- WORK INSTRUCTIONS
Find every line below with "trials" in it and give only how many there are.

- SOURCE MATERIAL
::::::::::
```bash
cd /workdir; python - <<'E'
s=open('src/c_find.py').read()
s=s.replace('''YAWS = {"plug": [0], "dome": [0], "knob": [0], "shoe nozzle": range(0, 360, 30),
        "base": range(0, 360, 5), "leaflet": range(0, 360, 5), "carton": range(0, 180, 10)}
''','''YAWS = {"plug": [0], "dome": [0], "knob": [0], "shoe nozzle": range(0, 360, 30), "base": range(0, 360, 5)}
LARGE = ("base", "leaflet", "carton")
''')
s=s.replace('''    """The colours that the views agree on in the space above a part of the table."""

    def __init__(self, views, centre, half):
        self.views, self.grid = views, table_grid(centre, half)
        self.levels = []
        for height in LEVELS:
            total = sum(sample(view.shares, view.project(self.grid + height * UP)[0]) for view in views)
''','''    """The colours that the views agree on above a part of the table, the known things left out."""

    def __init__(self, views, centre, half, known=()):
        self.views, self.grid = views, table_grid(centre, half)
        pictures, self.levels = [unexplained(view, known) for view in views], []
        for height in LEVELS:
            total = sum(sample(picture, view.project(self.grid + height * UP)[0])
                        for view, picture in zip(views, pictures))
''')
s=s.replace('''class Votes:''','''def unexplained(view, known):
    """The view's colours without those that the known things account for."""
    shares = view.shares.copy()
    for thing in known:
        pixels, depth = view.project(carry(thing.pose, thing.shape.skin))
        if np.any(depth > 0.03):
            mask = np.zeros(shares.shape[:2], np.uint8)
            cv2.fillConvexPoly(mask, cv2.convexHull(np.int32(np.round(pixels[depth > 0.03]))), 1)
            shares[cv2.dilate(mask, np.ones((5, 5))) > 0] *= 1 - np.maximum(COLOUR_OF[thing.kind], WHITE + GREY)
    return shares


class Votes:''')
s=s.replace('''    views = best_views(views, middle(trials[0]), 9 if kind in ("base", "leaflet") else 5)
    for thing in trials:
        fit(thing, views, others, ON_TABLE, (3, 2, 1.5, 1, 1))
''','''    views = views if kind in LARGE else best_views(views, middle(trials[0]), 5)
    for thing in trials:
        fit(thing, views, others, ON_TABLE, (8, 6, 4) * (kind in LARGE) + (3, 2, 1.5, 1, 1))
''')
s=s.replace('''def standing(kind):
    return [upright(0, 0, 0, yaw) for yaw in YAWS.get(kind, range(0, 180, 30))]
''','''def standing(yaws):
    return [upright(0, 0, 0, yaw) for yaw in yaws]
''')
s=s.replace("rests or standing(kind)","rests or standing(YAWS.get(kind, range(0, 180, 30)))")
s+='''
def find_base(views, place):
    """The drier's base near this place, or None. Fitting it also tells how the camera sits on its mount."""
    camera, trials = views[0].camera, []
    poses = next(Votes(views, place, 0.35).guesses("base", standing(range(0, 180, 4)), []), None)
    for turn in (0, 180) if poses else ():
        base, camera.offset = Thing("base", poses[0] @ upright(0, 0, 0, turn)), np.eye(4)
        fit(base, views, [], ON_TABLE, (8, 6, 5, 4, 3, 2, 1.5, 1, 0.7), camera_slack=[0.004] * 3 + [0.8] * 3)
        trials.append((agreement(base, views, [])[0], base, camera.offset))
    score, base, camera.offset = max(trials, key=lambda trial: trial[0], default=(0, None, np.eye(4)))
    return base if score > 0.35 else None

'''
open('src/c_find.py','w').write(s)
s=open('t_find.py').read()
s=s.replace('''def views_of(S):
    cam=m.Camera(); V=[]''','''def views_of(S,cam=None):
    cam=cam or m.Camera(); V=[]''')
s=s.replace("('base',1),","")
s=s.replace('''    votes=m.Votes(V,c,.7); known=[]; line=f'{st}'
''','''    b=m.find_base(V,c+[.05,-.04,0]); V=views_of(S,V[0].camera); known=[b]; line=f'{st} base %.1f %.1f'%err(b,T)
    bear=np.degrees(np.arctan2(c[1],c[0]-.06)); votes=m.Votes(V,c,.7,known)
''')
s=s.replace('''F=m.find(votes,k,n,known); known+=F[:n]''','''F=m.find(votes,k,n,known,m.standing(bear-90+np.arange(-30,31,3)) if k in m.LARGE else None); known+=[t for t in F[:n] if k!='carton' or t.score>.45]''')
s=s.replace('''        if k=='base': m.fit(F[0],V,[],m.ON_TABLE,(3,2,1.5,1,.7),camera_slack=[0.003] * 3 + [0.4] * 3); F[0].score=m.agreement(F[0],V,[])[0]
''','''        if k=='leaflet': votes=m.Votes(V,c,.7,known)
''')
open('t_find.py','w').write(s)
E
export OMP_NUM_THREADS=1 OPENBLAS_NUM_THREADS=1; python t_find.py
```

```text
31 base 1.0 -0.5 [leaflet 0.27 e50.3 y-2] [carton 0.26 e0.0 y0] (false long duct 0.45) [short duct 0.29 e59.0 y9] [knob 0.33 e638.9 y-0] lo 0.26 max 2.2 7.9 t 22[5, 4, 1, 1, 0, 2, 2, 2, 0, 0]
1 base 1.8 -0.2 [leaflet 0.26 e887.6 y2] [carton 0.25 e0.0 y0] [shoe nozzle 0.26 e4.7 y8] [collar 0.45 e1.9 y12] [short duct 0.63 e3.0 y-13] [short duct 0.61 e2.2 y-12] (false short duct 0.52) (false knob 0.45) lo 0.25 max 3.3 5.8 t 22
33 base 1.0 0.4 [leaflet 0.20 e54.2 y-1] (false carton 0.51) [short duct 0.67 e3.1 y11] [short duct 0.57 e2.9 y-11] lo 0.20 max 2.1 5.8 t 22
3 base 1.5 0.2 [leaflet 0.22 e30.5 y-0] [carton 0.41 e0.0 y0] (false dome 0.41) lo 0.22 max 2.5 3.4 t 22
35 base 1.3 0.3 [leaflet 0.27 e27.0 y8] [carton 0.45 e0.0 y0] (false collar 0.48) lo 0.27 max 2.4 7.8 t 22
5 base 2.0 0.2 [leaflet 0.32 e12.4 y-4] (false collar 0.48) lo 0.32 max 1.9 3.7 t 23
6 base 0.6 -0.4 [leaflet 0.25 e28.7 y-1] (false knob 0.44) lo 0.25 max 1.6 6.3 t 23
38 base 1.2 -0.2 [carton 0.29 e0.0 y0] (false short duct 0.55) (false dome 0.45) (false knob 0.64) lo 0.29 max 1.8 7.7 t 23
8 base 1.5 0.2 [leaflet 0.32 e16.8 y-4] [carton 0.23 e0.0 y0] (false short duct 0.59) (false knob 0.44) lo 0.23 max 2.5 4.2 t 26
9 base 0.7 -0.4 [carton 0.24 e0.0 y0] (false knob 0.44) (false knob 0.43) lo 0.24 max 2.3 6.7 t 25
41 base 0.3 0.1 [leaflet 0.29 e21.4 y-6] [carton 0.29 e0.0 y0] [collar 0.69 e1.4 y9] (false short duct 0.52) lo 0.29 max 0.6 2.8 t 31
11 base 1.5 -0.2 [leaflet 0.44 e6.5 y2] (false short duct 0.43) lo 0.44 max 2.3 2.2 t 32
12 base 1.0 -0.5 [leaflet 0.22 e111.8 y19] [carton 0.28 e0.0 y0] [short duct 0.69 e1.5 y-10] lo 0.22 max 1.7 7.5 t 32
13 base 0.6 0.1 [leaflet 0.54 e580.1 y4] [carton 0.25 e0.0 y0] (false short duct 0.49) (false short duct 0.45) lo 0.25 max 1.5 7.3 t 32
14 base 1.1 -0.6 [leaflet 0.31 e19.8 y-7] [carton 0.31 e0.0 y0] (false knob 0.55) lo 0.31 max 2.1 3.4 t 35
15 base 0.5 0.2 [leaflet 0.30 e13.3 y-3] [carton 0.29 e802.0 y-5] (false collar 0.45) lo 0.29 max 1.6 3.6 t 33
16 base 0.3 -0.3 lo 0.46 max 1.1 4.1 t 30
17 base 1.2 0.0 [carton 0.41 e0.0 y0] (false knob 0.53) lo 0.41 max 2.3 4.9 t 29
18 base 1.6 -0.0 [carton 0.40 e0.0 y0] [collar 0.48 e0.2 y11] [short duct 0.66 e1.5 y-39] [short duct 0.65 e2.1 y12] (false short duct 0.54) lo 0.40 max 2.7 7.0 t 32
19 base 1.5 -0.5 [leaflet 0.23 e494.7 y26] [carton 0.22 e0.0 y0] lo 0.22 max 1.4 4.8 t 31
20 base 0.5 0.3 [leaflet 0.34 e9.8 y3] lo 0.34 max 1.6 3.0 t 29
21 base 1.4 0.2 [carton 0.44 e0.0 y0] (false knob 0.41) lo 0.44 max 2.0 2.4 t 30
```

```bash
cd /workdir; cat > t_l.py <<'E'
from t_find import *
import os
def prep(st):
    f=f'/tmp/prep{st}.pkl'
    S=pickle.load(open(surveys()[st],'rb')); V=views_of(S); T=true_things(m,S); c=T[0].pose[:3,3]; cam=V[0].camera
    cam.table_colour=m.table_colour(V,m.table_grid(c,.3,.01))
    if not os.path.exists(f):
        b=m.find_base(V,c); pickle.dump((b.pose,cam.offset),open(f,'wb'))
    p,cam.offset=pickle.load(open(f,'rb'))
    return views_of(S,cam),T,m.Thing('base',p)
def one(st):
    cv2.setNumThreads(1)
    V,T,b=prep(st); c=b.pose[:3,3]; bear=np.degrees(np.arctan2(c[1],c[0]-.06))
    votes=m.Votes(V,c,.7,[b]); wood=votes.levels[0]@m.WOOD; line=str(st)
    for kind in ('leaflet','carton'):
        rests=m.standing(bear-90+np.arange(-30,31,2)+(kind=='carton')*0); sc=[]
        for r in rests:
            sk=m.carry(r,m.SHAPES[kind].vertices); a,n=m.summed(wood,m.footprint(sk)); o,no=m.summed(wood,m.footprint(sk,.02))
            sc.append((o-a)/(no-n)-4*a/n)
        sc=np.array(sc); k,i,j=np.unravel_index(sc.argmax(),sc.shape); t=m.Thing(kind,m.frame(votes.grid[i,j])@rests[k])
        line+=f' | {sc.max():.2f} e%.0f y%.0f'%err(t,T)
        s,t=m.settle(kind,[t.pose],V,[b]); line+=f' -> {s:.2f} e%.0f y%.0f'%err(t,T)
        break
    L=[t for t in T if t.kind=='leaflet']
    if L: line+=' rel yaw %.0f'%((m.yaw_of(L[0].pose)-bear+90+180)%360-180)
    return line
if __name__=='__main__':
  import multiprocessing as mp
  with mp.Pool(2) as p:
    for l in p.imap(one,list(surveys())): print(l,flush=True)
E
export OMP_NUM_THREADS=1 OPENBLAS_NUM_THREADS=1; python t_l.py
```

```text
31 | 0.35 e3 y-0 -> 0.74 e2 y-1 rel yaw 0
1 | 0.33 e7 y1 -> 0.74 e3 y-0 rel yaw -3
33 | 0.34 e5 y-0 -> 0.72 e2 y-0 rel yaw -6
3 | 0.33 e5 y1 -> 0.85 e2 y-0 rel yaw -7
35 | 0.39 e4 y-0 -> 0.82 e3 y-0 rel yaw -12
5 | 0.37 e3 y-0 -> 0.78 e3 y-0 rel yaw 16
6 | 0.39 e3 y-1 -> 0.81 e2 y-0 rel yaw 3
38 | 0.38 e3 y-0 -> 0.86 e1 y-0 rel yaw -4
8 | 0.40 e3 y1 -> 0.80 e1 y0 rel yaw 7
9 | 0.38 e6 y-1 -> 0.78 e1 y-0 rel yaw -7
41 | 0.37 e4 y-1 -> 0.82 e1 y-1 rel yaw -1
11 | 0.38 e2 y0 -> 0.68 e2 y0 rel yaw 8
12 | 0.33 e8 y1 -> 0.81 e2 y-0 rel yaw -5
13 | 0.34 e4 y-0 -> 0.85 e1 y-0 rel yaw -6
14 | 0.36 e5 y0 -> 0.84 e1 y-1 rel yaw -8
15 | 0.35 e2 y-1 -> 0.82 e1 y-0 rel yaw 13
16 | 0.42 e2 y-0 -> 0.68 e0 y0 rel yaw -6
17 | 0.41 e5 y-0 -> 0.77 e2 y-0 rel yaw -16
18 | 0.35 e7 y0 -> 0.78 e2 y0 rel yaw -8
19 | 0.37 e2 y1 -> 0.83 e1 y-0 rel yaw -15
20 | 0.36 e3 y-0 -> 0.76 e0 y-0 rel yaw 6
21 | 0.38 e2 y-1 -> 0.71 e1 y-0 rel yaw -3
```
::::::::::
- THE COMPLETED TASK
7